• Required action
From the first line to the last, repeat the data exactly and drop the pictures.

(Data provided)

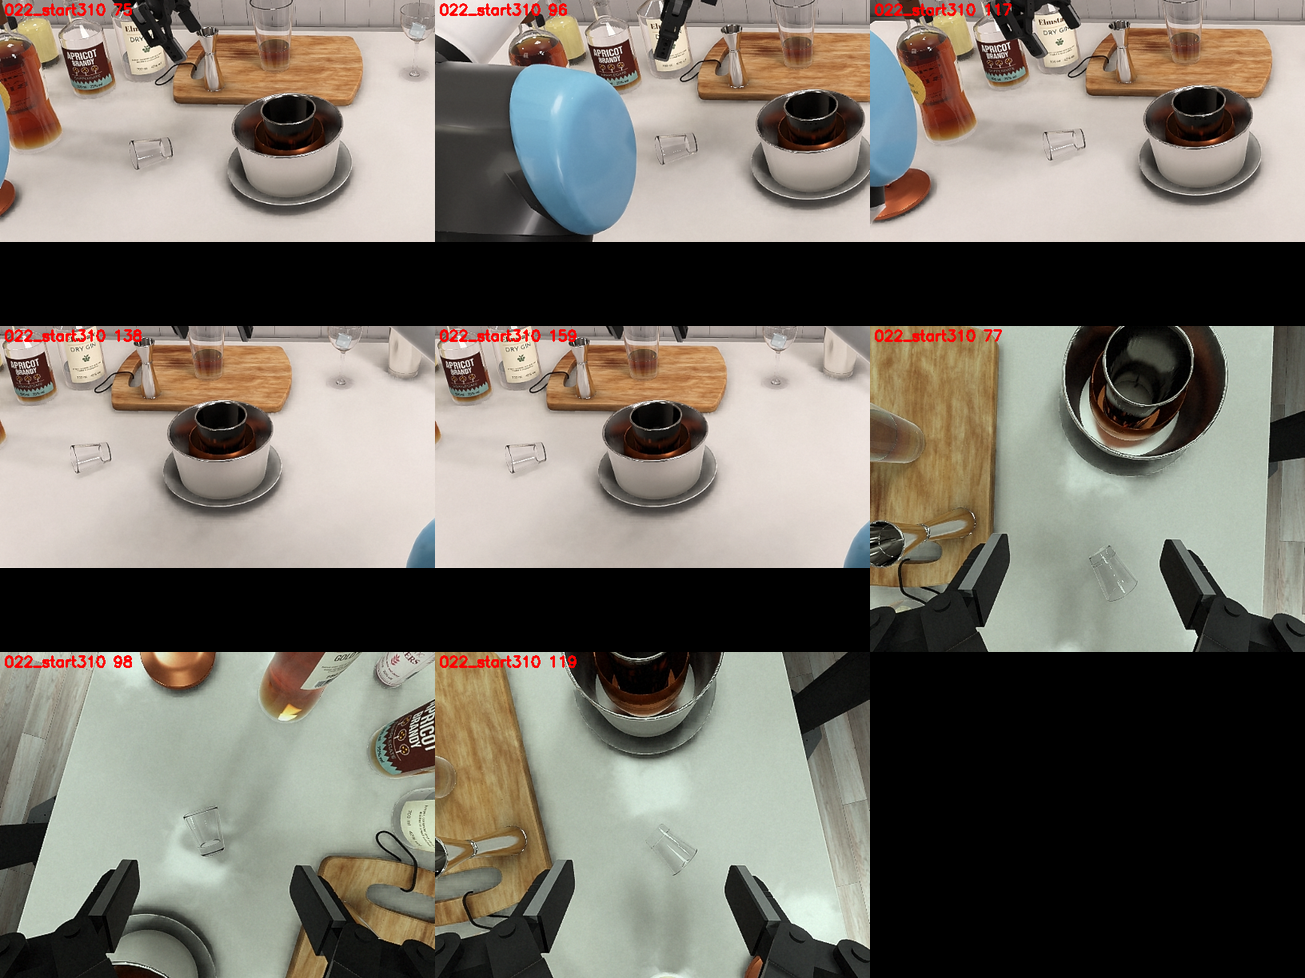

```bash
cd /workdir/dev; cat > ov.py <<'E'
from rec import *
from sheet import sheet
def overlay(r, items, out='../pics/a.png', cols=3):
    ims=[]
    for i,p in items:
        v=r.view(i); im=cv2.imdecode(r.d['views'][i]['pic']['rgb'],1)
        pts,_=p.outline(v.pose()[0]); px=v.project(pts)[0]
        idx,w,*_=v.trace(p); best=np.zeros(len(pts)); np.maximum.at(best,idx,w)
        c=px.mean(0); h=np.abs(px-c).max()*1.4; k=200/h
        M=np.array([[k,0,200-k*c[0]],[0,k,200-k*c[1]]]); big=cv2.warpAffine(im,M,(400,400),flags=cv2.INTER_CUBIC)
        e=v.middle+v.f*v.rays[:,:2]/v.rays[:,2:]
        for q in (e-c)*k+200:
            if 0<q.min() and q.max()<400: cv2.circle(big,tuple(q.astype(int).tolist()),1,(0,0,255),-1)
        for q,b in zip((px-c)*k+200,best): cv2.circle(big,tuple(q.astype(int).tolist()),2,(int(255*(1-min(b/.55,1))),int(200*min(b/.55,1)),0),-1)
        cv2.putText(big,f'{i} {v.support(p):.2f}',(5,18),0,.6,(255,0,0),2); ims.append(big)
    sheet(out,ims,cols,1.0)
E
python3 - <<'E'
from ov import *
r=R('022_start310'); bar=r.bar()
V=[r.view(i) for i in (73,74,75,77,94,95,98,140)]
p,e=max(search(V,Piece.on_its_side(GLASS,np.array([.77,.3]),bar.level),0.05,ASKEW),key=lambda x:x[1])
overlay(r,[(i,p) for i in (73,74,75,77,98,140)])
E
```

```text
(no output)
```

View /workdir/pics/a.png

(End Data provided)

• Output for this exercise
```bash
cd /workdir/dev; cat > ov.py <<'E'
from rec import *
from sheet import sheet
def overlay(r, items, out='../pics/a.png', cols=3):
    ims=[]
    for i,p in items:
        v=r.view(i); im=cv2.imdecode(r.d['views'][i]['pic']['rgb'],1)
        pts,_=p.outline(v.pose()[0]); px=v.project(pts)[0]
        idx,w,*_=v.trace(p); best=np.zeros(len(pts)); np.maximum.at(best,idx,w)
        c=px.mean(0); h=np.abs(px-c).max()*1.4; k=200/h
        M=np.array([[k,0,200-k*c[0]],[0,k,200-k*c[1]]]); big=cv2.warpAffine(im,M,(400,400),flags=cv2.INTER_CUBIC)
        e=v.middle+v.f*v.rays[:,:2]/v.rays[:,2:]
        for q in (e-c)*k+200:
            if 0<q.min() and q.max()<400: cv2.circle(big,tuple(q.astype(int).tolist()),1,(0,0,255),-1)
        for q,b in zip((px-c)*k+200,best): cv2.circle(big,tuple(q.astype(int).tolist()),2,(int(255*(1-min(b/.55,1))),int(200*min(b/.55,1)),0),-1)
        cv2.putText(big,f'{i} {v.support(p):.2f}',(5,18),0,.6,(255,0,0),2); ims.append(big)
    sheet(out,ims,cols,1.0)
E
python3 - <<'E'
from ov import *
r=R('022_start310'); bar=r.bar()
V=[r.view(i) for i in (73,74,75,77,94,95,98,140)]
p,e=max(search(V,Piece.on_its_side(GLASS,np.array([.77,.3]),bar.level),0.05,ASKEW),key=lambda x:x[1])
overlay(r,[(i,p) for i in (73,74,75,77,98,140)])
E
```

```text
(no output)
```

View /workdir/pics/a.png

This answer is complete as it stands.